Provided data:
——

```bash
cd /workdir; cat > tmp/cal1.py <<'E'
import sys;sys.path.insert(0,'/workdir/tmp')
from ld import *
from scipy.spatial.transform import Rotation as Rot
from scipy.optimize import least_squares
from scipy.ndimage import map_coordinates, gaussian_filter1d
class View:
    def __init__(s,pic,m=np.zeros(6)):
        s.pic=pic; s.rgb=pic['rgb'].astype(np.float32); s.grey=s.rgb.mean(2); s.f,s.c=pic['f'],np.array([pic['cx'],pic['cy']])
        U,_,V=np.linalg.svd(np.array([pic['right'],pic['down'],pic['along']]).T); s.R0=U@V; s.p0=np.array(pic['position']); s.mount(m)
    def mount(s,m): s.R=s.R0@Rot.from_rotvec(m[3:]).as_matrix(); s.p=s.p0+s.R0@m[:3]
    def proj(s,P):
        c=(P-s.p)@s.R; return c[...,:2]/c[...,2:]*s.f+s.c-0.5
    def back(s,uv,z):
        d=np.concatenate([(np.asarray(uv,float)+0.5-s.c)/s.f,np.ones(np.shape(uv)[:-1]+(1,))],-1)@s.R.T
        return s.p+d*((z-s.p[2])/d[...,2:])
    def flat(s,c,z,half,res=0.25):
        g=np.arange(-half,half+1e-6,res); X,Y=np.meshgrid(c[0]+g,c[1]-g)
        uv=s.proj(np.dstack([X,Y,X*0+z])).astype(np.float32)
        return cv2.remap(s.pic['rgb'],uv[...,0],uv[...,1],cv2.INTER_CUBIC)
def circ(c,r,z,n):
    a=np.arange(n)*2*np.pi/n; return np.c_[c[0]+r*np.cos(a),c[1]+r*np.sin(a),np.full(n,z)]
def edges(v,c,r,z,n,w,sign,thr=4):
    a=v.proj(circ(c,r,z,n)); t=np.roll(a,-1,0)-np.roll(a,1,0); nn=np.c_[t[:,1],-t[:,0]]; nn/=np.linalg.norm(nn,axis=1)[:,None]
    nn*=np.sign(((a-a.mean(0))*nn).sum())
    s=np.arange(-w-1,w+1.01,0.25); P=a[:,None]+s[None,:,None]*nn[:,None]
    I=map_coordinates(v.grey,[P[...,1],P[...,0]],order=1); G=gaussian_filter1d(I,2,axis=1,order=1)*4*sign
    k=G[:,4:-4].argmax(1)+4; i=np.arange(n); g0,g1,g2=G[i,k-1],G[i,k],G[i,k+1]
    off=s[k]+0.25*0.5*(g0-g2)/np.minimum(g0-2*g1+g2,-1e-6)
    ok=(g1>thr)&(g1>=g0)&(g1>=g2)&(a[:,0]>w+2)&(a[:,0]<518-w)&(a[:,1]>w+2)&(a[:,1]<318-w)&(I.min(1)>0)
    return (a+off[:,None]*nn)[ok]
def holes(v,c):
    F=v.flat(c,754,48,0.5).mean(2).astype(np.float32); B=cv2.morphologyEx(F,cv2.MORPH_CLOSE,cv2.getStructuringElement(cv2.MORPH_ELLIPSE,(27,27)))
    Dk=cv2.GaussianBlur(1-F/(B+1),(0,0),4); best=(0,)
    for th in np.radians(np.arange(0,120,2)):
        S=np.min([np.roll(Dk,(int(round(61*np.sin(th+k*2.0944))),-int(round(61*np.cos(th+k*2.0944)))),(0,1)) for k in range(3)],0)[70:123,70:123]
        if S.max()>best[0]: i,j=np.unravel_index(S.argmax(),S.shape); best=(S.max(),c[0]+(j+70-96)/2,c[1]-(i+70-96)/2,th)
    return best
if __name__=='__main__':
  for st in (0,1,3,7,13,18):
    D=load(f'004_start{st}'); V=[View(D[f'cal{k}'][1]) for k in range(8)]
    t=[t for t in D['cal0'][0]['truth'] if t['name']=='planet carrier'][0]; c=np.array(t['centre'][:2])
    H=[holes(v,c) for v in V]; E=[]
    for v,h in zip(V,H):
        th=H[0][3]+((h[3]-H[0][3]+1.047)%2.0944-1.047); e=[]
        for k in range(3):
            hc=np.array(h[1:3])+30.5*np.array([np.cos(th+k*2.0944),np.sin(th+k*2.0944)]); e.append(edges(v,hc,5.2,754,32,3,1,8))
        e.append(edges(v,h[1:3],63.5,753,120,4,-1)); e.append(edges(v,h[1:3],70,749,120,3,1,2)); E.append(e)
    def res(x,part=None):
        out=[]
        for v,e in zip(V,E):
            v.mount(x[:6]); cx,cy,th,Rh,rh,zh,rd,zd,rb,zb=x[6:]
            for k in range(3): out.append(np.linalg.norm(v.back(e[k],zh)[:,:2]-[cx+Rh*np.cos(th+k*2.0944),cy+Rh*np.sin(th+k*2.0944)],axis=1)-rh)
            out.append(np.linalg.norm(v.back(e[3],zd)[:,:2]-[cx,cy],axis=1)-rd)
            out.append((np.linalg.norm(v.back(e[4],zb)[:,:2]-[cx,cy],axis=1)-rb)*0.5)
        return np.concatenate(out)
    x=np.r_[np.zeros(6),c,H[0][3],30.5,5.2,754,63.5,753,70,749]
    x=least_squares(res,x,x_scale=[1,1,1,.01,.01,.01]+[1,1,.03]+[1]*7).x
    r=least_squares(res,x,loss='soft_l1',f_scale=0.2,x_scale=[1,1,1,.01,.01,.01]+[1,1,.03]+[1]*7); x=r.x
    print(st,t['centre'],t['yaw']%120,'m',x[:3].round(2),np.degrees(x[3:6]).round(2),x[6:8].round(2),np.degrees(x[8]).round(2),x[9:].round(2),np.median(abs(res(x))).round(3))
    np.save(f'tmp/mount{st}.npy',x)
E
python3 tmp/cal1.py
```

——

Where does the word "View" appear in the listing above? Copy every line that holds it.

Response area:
class View:
    D=load(f'004_start{st}'); V=[View(D[f'cal{k}'][1]) for k in range(8)]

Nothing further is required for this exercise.